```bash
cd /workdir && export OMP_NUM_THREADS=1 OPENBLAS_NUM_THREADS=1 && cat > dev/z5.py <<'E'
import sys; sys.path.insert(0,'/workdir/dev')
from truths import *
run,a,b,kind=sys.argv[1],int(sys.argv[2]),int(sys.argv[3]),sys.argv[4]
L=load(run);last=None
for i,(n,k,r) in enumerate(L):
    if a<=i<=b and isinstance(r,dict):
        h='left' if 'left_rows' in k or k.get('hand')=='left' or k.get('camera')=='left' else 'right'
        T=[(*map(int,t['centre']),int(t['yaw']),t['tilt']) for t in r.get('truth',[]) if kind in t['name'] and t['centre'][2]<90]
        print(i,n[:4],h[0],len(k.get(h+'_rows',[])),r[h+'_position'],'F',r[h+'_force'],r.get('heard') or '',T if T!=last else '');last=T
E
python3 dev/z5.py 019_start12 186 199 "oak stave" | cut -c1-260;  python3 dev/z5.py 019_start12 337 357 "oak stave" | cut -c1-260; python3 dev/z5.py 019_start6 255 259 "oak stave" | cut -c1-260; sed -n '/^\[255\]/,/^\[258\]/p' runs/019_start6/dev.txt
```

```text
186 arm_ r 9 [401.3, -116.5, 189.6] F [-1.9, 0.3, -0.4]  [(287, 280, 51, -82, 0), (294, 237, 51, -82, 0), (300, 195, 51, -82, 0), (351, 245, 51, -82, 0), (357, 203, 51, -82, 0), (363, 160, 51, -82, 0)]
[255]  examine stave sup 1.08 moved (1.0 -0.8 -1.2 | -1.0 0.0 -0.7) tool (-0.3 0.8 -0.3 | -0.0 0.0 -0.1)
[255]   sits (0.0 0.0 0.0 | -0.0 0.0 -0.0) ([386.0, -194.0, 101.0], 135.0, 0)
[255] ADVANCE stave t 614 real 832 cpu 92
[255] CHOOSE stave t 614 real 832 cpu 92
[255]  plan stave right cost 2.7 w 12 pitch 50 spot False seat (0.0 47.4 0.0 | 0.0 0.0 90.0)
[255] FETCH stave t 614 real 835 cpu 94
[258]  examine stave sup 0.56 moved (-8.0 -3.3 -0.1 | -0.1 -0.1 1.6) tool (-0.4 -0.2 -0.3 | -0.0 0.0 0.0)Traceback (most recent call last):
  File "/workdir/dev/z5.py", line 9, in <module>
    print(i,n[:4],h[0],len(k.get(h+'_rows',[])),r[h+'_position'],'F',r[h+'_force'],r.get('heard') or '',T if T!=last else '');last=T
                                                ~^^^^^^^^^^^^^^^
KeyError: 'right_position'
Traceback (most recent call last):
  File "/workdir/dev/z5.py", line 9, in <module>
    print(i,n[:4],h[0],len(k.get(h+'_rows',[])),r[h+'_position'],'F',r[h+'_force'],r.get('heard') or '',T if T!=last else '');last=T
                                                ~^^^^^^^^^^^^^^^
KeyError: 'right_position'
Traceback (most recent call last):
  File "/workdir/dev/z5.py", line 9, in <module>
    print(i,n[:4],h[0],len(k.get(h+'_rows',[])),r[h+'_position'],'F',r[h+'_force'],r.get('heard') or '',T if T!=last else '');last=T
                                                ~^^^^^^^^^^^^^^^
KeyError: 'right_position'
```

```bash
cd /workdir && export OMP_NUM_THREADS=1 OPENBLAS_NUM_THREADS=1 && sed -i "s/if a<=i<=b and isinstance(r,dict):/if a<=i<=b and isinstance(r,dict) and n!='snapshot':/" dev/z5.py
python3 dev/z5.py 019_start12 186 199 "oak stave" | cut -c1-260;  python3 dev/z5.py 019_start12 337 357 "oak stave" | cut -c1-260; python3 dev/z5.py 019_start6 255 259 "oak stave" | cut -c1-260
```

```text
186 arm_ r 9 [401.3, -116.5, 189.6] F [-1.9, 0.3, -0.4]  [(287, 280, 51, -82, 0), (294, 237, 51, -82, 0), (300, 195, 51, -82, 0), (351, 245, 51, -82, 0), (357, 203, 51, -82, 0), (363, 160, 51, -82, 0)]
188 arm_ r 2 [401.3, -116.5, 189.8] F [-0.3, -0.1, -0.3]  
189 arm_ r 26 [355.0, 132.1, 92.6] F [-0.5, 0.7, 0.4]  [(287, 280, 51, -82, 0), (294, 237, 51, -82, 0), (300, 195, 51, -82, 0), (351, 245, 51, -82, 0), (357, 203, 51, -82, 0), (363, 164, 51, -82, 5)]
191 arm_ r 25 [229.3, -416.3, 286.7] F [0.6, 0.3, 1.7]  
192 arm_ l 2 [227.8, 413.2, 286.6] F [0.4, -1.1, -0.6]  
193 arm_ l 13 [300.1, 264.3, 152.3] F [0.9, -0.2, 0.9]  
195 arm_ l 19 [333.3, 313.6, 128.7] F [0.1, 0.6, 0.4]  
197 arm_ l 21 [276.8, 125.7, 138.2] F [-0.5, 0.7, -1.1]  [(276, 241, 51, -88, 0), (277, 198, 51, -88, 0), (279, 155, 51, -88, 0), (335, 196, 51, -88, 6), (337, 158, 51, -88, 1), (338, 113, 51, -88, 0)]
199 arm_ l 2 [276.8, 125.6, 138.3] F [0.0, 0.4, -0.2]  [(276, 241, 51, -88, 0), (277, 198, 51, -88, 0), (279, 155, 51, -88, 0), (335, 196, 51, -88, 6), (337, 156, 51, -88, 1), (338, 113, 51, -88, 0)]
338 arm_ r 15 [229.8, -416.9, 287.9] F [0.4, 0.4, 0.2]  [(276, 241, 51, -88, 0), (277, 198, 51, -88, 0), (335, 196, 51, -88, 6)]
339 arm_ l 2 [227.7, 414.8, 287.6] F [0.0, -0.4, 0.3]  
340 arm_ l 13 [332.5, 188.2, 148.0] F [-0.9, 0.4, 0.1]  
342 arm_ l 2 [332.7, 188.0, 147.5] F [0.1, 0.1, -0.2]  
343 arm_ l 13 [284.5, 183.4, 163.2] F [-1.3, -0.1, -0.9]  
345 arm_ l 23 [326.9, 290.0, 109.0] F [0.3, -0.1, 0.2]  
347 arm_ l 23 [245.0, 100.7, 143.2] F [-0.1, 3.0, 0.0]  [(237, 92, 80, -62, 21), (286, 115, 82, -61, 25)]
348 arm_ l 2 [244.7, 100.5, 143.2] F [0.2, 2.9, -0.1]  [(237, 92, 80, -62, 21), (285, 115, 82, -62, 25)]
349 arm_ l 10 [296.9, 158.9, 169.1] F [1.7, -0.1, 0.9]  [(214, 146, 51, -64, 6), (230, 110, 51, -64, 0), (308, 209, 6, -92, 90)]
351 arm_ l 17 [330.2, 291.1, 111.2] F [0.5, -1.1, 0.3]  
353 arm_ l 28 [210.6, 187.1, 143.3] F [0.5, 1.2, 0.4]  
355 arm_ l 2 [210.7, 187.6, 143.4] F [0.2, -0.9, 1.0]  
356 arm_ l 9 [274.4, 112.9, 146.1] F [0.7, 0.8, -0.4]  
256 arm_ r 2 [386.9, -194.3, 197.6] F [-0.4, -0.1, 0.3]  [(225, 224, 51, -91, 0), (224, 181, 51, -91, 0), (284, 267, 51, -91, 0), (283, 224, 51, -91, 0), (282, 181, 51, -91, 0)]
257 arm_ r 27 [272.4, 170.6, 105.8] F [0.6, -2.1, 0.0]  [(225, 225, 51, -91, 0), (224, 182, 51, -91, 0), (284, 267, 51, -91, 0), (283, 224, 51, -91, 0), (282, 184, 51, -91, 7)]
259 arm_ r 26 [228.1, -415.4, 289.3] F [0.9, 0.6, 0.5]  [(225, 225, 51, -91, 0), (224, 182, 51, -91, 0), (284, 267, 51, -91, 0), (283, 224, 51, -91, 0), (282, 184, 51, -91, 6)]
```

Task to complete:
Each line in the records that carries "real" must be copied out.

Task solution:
[255] ADVANCE stave t 614 real 832 cpu 92
[255] CHOOSE stave t 614 real 832 cpu 92
[255] FETCH stave t 614 real 835 cpu 94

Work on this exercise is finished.